Duncanville ISD Professional Development Department values and provides professional support to campuses in the development of high-functioning teams focused on empowering educators to raise student achievement. All educators in Duncanville should belong to a team (ideally like content) who regularly collaborate to focus on learning, studying, and planning for instruction, sharing effective strategies, and focusing on results.
Because of our commitment to teaching and learning, our PLC teams focus on the four essential questions:
What do we want our students to know and do (as a result of the unit, course, etc.)
How will we know if they have learned it? (monitoring learning on a timely basis)
What will we do if they don’t learn? (systematic process for additional time and support when students experience difficulty)

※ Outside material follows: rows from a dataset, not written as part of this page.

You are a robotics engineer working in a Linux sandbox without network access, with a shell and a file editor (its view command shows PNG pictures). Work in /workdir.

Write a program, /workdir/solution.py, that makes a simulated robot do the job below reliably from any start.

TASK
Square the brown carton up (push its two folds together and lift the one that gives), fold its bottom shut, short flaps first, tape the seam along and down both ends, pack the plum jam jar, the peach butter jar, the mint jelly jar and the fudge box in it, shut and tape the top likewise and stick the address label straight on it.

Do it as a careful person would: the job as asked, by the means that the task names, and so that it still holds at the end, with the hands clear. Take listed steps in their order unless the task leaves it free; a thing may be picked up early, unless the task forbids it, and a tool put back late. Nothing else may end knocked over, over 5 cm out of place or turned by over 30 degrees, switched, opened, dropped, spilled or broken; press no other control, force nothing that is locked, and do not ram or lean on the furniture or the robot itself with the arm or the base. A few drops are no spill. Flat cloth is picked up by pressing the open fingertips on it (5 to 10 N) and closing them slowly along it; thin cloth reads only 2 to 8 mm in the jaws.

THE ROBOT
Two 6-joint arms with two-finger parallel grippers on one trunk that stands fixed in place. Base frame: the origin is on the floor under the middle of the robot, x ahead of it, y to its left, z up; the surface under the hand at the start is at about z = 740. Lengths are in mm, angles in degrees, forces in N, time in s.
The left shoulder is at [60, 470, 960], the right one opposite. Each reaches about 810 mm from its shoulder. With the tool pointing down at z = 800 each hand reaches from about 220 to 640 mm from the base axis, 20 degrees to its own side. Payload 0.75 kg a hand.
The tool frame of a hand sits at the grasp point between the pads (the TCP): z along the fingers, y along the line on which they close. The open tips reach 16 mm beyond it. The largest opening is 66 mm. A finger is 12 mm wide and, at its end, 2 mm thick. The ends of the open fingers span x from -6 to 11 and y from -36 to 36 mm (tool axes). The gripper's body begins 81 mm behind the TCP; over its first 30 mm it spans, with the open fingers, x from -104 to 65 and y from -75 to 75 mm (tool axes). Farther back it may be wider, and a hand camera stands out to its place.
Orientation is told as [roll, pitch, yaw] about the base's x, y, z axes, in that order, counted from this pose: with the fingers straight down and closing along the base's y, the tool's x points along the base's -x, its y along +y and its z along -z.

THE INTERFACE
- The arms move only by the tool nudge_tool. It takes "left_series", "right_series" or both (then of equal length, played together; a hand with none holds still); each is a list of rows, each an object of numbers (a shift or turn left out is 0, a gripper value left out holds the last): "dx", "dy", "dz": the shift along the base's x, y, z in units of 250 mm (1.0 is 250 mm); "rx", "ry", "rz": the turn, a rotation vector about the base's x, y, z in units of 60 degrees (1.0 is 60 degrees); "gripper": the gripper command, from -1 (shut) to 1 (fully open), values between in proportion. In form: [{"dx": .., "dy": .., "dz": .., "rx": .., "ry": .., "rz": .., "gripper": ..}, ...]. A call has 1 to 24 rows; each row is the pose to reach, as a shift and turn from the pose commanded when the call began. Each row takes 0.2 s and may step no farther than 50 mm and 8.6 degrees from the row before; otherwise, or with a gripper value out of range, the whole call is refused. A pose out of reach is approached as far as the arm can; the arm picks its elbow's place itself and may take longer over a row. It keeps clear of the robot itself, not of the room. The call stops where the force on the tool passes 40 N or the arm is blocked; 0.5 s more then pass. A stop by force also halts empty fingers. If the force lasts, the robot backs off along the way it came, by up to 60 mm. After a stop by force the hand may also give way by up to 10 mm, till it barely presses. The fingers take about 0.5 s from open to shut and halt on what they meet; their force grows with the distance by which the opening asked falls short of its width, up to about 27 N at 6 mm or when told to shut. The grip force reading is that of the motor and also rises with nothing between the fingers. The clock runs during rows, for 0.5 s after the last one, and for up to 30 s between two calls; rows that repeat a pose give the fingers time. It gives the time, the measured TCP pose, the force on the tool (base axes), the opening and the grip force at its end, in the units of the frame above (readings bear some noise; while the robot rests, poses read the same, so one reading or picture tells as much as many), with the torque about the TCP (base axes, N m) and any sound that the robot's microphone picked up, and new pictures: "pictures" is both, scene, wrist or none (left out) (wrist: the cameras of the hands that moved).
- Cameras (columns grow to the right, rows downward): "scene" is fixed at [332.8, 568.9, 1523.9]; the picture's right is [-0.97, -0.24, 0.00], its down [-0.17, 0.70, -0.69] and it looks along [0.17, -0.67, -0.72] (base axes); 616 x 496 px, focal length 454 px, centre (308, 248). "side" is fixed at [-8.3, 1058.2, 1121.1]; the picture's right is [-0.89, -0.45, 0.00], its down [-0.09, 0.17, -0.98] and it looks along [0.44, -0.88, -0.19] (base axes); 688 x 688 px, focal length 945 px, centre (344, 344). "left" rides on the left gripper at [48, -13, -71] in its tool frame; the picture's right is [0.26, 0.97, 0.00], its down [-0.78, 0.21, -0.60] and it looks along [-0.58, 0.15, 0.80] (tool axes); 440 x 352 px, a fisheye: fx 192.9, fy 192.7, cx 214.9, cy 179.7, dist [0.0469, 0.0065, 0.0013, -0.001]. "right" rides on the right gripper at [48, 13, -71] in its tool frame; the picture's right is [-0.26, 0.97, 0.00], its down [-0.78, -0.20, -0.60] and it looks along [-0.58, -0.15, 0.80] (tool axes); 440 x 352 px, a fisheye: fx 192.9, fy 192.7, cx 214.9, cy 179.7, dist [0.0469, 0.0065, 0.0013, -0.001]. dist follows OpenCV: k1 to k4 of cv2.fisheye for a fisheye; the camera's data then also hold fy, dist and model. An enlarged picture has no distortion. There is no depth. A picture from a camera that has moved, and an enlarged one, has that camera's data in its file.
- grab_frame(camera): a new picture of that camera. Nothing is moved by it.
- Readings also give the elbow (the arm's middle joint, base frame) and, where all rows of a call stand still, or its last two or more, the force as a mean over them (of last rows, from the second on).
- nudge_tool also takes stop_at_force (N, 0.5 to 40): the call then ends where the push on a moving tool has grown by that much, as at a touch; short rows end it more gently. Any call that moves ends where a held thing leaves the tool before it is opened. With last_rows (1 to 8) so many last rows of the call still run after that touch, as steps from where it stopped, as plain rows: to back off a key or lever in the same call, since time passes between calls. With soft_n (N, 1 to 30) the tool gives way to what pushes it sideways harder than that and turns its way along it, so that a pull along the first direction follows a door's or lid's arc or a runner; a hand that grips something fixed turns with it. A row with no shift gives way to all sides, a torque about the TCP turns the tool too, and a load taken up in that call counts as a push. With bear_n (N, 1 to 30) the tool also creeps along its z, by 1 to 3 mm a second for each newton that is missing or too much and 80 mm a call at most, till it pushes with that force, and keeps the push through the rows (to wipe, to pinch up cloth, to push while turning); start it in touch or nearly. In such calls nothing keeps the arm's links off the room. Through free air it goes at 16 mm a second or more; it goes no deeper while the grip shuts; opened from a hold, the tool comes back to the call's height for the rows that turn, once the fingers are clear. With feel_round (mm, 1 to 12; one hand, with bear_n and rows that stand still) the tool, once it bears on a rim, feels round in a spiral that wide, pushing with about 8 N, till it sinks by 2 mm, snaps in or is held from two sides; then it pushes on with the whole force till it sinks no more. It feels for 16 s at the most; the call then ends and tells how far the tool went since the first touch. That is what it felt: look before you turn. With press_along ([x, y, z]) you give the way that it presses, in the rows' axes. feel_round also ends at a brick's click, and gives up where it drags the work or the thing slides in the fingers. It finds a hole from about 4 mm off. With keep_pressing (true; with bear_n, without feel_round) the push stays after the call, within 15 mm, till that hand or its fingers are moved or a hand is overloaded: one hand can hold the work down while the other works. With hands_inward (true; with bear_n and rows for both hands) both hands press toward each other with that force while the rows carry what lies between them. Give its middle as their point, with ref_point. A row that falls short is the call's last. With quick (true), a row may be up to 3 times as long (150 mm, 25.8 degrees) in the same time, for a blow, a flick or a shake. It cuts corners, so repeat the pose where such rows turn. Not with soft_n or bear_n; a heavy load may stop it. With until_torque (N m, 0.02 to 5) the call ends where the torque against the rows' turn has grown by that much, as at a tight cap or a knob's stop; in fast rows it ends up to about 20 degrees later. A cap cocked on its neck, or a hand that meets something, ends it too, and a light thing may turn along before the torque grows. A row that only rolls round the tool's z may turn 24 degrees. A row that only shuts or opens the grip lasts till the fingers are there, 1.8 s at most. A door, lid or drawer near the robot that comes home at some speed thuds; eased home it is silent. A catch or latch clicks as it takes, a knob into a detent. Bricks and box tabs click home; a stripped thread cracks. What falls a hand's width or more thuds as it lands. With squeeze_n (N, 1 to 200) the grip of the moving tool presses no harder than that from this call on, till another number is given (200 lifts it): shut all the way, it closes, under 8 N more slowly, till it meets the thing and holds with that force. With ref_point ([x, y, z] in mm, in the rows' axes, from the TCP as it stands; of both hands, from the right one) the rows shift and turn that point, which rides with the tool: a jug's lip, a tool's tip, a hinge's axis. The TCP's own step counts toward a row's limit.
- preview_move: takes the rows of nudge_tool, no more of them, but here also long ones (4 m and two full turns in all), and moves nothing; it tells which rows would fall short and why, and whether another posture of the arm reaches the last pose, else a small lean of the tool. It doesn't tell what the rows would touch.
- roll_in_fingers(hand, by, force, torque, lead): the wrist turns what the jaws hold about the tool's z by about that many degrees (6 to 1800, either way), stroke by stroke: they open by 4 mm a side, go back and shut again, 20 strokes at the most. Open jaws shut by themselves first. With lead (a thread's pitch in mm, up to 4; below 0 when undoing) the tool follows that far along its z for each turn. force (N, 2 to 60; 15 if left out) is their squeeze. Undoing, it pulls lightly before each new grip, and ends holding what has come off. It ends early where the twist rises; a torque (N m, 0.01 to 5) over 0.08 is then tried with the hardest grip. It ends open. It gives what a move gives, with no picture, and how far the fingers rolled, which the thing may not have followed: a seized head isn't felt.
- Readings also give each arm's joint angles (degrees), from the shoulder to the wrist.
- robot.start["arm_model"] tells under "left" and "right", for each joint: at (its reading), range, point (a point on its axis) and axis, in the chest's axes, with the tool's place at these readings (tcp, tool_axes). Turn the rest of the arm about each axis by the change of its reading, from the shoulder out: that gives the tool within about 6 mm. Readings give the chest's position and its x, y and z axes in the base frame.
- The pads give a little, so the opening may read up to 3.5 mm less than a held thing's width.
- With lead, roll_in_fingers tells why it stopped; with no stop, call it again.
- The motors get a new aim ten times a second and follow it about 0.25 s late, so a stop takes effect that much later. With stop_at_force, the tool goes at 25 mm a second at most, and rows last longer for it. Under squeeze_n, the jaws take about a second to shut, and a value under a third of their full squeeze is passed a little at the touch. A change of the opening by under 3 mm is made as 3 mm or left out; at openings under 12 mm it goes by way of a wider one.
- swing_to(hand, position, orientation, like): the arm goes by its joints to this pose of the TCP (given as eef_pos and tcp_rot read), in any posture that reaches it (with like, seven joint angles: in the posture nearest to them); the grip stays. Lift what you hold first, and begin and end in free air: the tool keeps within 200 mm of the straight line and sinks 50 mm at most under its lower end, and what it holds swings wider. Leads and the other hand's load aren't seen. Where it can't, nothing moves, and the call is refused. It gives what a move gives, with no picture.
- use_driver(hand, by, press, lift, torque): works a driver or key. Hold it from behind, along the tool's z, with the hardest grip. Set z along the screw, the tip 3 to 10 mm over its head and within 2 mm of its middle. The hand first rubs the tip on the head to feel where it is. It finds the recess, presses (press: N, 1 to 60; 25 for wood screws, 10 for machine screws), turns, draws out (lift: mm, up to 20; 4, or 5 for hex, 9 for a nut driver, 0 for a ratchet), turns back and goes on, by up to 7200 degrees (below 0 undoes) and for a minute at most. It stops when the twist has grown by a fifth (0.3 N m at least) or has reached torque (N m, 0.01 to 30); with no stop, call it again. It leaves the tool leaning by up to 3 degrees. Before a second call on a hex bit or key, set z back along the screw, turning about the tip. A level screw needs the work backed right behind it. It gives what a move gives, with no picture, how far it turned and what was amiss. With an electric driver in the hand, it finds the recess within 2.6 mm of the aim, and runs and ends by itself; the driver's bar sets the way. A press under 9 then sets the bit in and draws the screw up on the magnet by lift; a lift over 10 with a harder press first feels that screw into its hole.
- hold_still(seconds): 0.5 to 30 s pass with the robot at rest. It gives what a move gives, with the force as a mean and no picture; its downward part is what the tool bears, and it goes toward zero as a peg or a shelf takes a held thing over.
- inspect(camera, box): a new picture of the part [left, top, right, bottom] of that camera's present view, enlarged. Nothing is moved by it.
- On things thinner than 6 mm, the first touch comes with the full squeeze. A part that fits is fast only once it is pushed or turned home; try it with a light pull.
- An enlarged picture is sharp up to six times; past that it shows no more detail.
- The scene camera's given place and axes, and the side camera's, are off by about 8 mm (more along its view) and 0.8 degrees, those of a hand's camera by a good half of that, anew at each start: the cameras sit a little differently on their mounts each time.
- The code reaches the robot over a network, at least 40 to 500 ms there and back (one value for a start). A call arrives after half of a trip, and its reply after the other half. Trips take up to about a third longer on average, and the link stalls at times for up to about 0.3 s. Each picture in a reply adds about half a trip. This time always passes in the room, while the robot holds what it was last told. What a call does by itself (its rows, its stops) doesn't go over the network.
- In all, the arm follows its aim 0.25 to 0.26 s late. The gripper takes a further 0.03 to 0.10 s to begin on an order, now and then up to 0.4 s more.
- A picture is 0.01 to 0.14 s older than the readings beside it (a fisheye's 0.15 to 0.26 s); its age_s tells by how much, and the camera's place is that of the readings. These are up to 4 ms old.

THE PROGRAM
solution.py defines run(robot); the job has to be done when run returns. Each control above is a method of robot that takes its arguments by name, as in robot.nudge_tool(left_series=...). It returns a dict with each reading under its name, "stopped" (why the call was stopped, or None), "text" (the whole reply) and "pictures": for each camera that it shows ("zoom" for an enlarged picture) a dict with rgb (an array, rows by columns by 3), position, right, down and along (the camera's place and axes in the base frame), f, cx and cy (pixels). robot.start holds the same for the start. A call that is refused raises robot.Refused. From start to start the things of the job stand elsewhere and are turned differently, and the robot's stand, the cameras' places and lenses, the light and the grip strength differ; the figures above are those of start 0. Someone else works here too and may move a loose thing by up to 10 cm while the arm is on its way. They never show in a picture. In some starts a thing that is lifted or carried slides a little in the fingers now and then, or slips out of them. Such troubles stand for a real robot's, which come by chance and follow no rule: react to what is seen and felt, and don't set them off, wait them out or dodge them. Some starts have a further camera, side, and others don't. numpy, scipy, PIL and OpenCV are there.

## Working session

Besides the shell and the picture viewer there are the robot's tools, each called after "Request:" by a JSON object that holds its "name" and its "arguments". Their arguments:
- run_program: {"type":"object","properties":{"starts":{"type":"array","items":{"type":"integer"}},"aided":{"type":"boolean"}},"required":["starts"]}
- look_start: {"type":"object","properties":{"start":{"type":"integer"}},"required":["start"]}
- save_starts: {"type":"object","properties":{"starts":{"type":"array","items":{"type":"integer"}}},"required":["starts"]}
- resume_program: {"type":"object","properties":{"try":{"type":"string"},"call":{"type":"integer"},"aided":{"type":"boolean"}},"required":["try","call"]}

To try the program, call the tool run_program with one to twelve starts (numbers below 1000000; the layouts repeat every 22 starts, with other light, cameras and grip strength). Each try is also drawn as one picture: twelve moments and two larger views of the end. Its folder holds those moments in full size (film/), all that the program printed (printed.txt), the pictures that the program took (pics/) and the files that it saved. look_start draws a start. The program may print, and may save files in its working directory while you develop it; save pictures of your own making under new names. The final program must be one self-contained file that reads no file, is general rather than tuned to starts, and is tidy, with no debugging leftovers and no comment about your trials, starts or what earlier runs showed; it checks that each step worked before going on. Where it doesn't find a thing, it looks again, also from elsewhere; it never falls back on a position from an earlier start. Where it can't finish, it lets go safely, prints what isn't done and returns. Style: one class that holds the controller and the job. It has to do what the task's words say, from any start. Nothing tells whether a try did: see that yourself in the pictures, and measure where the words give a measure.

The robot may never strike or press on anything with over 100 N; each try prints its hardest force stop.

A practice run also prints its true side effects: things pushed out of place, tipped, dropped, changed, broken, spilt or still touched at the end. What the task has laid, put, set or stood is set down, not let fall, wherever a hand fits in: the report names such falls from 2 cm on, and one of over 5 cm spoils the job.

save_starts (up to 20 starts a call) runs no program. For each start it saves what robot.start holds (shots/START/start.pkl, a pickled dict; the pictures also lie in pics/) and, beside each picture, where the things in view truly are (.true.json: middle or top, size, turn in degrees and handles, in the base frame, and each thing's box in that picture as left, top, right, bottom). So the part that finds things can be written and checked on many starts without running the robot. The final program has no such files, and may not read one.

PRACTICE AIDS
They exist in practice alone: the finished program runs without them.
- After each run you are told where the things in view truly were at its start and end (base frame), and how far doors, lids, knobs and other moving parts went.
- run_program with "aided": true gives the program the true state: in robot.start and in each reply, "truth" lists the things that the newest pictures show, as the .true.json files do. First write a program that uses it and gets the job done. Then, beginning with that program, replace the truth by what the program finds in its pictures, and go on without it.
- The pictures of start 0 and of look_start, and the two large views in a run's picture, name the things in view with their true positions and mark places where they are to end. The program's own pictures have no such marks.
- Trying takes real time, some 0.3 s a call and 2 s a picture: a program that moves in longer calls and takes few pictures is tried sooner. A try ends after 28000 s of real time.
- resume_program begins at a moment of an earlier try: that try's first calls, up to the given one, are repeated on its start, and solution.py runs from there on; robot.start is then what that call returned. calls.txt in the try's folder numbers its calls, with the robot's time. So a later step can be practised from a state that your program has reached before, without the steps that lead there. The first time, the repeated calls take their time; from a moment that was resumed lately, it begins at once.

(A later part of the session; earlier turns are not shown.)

What will we do if they already know it? (enrichment)
PLC District Expectations:
Grade-level and/or content area teams will be organized into collaborative teams that meet consistently throughout the school year (in general, at least once per week).
Each team will use the DISD curriculum guides for instructional planning. Teams discuss in depth what students are expected to know, understand, and do as they develop instructional plans.
Each team will identify their ‘essential’ standards and develop SMART goals for improvement.
Each team will develop shared norms, roles, and responsibilities.
Campus administrators will regularly attend and support the work of the PLC teams.
District representatives from the C&I Department regularly visit PLC groups to guide the work.
PLC agendas must:
Be provided to all team members at least a day in advance.
State goals or expected outcomes.
Include specific topics for discussion with estimated times listed.
Include norms agreed upon by team
Allow for minutes to be recorded during the PLC and emailed to team and administrator within two days.
Common formative assessments are designed, utilized, and analyzed to assess student progress and student equity across the campus. Teams are expected to meet within 2-5 days after an assessment to analyze results (by class, by TEKS, by student group). Teachers individually analyze their class data and them come together to compare and determine the cause and response to varying performances among the team. The team develops plans to reteach and reassess, then follows up to review the next level of results. Data Analysis is a continuous process that occurs regularly throughout the year.